Soft tissue overlying the lesion should be re-approximated.  If you placed a vertical incision, flap closure should begin from the corner of flap.  The flap should not be tightly closed as this will decrease the post-operative swelling and pain.  In selected cases, the wound will not be completely closed (e.g. drain placement, marsupialization technique).

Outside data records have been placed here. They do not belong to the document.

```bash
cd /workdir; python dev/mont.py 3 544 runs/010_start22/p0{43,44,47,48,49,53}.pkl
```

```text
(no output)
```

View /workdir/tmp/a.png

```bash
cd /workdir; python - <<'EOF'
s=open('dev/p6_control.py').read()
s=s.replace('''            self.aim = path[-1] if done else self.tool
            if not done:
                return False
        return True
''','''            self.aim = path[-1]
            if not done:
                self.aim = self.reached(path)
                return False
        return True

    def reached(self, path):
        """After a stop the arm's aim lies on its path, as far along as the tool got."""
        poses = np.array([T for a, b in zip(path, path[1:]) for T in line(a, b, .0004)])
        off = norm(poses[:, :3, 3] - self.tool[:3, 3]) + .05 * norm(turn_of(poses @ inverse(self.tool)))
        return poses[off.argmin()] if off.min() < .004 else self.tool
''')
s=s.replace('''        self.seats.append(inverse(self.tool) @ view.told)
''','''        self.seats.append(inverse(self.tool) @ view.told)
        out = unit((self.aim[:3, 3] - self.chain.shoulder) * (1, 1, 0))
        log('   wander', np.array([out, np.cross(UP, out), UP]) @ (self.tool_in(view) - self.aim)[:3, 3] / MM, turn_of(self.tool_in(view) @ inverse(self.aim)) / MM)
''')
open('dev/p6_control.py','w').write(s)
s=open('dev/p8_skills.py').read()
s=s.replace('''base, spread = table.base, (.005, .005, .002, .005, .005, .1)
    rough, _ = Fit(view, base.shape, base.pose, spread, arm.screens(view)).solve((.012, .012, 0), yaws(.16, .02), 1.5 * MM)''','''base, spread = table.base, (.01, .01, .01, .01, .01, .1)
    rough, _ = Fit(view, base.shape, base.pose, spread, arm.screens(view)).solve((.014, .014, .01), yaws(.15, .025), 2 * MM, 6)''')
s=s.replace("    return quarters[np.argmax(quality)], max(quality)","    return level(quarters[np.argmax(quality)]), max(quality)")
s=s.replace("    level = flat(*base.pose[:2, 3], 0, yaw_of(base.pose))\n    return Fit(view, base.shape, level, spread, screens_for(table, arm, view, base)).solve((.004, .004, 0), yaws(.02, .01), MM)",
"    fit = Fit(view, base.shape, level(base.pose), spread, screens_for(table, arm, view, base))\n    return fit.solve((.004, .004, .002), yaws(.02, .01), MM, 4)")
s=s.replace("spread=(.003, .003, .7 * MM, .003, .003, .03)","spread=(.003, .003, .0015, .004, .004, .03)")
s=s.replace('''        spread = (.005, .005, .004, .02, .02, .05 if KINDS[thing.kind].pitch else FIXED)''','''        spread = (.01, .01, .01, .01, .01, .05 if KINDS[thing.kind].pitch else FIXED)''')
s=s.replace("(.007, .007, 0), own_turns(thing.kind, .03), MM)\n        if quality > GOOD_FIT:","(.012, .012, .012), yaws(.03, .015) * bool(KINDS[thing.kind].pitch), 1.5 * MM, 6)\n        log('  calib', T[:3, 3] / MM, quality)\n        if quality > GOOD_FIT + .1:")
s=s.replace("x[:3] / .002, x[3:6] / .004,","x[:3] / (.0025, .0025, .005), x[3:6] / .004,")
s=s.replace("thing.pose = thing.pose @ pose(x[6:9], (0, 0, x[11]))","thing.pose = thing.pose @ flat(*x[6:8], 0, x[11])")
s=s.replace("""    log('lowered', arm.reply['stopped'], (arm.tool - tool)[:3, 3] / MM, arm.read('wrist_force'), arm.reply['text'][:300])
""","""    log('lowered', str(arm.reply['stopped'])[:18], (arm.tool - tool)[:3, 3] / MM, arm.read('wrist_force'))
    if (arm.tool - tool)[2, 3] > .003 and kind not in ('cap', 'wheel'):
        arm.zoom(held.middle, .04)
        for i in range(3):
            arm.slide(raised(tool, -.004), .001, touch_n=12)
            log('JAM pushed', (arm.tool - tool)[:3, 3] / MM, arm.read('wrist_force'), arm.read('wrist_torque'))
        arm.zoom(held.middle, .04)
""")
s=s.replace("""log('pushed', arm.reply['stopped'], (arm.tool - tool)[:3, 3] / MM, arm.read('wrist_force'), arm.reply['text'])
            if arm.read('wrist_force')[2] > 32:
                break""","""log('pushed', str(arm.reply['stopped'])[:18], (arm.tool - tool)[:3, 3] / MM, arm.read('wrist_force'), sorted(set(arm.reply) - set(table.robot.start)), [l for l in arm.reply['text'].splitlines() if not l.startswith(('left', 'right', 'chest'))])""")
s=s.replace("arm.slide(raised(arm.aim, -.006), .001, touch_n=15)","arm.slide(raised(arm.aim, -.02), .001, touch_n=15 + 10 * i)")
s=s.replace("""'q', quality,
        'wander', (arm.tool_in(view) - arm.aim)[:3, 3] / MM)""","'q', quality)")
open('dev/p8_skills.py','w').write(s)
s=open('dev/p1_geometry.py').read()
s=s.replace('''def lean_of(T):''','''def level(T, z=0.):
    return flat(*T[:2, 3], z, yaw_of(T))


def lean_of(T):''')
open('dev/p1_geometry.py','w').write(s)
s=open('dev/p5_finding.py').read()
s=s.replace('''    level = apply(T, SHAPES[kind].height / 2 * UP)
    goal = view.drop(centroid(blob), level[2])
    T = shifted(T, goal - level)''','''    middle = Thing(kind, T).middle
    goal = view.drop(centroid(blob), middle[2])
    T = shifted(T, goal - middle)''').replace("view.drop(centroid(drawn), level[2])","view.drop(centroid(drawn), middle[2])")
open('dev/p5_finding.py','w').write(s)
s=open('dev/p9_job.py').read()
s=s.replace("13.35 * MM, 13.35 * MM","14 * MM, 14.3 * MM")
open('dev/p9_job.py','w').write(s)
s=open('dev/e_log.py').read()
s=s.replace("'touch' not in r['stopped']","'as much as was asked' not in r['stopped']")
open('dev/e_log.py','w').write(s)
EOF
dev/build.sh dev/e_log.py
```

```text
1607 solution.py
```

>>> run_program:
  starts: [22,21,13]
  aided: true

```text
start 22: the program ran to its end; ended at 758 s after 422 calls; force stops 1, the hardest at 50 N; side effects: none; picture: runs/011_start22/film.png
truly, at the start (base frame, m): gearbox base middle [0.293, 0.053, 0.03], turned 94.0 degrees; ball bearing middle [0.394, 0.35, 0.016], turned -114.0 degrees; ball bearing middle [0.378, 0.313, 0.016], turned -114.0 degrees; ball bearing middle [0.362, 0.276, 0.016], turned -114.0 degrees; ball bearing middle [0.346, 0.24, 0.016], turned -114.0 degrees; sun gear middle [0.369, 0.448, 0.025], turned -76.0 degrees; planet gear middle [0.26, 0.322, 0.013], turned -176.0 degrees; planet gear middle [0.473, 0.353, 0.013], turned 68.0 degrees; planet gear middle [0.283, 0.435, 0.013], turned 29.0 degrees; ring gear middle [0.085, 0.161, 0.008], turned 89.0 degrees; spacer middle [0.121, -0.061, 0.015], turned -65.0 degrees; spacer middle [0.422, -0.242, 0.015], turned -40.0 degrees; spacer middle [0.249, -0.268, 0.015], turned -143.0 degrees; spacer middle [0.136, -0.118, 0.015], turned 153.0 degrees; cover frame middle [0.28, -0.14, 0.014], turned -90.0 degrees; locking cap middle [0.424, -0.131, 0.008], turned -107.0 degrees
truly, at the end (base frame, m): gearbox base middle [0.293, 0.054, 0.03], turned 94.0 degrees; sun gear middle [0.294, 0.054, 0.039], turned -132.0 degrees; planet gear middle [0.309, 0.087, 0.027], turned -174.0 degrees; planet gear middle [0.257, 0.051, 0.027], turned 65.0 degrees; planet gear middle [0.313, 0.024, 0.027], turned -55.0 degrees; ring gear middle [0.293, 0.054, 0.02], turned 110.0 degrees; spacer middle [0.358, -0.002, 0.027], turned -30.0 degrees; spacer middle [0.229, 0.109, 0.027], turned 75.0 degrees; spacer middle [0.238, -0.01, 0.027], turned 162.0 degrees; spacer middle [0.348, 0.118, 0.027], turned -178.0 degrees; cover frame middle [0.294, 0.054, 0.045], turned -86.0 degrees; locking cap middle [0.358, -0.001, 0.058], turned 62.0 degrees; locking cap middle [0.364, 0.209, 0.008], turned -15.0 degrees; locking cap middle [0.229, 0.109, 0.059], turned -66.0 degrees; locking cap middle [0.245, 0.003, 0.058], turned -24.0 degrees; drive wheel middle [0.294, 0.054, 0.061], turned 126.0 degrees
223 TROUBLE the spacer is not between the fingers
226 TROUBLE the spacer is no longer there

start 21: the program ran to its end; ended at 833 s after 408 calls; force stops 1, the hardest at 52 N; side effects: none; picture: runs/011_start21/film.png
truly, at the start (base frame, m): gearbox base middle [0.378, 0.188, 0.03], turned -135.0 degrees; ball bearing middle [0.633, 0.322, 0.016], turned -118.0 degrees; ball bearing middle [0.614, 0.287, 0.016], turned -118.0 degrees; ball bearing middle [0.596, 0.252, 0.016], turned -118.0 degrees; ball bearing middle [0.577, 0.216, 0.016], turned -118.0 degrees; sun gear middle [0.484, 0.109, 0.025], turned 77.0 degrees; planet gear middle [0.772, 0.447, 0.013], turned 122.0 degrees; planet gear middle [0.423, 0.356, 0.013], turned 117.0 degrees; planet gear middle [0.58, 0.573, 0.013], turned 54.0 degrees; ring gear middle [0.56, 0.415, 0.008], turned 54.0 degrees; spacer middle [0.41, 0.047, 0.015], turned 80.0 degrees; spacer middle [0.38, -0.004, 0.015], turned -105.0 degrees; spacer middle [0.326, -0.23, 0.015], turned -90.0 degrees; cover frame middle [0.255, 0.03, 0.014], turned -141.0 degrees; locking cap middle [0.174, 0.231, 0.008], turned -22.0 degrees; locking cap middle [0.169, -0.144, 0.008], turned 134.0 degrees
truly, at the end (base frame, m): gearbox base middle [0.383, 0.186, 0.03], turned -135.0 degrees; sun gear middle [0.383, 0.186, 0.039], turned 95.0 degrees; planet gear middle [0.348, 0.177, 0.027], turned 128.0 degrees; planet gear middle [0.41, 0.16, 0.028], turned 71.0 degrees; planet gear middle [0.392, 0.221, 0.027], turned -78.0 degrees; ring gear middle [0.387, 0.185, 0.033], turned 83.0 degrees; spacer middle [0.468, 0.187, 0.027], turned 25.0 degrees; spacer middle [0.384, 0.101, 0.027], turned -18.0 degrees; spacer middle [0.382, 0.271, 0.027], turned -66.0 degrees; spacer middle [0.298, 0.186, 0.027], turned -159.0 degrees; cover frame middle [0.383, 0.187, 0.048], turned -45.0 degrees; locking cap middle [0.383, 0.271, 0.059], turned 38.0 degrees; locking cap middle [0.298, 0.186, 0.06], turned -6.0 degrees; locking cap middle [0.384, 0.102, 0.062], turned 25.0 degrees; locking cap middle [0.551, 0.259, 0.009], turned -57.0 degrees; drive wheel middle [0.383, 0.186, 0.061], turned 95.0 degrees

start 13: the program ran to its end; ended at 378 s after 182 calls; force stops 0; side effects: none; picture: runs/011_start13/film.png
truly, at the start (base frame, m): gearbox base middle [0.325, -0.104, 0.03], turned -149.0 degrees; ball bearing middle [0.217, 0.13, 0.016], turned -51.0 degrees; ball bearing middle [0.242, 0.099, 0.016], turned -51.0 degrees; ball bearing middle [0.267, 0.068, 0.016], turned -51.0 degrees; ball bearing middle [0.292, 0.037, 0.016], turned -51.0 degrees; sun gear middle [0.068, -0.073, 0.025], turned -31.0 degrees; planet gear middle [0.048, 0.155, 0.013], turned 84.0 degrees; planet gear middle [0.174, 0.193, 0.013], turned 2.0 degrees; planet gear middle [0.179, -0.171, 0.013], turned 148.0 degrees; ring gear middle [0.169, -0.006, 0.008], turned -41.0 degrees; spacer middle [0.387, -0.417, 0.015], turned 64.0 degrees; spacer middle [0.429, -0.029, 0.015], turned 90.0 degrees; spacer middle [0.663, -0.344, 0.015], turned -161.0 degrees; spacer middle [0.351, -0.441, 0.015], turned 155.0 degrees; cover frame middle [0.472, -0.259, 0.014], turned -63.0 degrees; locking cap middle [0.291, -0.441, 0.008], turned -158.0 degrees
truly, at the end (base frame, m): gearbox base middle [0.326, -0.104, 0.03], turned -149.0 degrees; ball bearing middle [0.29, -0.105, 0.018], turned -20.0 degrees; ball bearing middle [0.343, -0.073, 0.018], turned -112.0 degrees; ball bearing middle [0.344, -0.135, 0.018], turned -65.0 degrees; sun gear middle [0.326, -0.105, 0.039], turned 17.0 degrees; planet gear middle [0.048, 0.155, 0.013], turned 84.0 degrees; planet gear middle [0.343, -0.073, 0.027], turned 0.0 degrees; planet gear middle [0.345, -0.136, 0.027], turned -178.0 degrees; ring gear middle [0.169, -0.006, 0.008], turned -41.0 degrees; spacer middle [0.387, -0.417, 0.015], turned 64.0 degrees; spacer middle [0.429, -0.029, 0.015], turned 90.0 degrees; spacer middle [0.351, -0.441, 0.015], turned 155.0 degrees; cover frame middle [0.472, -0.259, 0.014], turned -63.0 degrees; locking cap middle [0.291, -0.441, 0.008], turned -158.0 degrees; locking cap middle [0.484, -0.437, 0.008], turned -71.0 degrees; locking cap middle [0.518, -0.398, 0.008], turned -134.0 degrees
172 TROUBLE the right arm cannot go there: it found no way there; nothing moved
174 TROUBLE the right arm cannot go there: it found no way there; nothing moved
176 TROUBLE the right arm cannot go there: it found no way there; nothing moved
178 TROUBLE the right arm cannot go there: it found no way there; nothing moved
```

Post-operative Care Instructions

Pain

Prescribe NSAIDs or stronger analgesics (e.g. Vicodin) for hard tissue biopsies, especially when you removed the bone. Patient may also apply ice-packs when the pain is extreme. For any biopsies, it is advisable to instruct the patient to take one tablet of analgesic before the anesthesia wears-off. If you do not hold any analgesics in your office, you should advise the patient to bring in the medication which they usually take when they have pain at the day of biopsy.

Antibiotics

Depending on the extent of the procedure, antibiotics should be prescribed. Antibiotics should be determined by the spectrum of the medication and patient’s allergy history.

Bleeding

Bleeding can occur for a couple of days after the procedure. Instruct the patient to apply direct pressure for 15 minutes using a gauze or tissue to stop bleeding. If it continues to bleed, instruct patient to contact the clinic.

Swelling and Bruising

Swelling will happen as part of the healing process. Educate the patient that peak of swelling is generally 3 to 4 days after the procedure and then it will gradually subside. As the swelling reduces, patient will notice the bruise on the face. Educate the patient that this might have color changes (anywhere from red, purplish-blue, green, brownish-yellow and yellow) and can extend to the neck.

Keep in mind that if you submitted a bone sample, the pathologist generally takes more time to evaluate the specimen.  You should inform this to the patient.  Lastly, for smokers, educate them to stop smoking during the period where tissue is healing.  Especially, smoking habits can complicate healing (e.g. osteitis).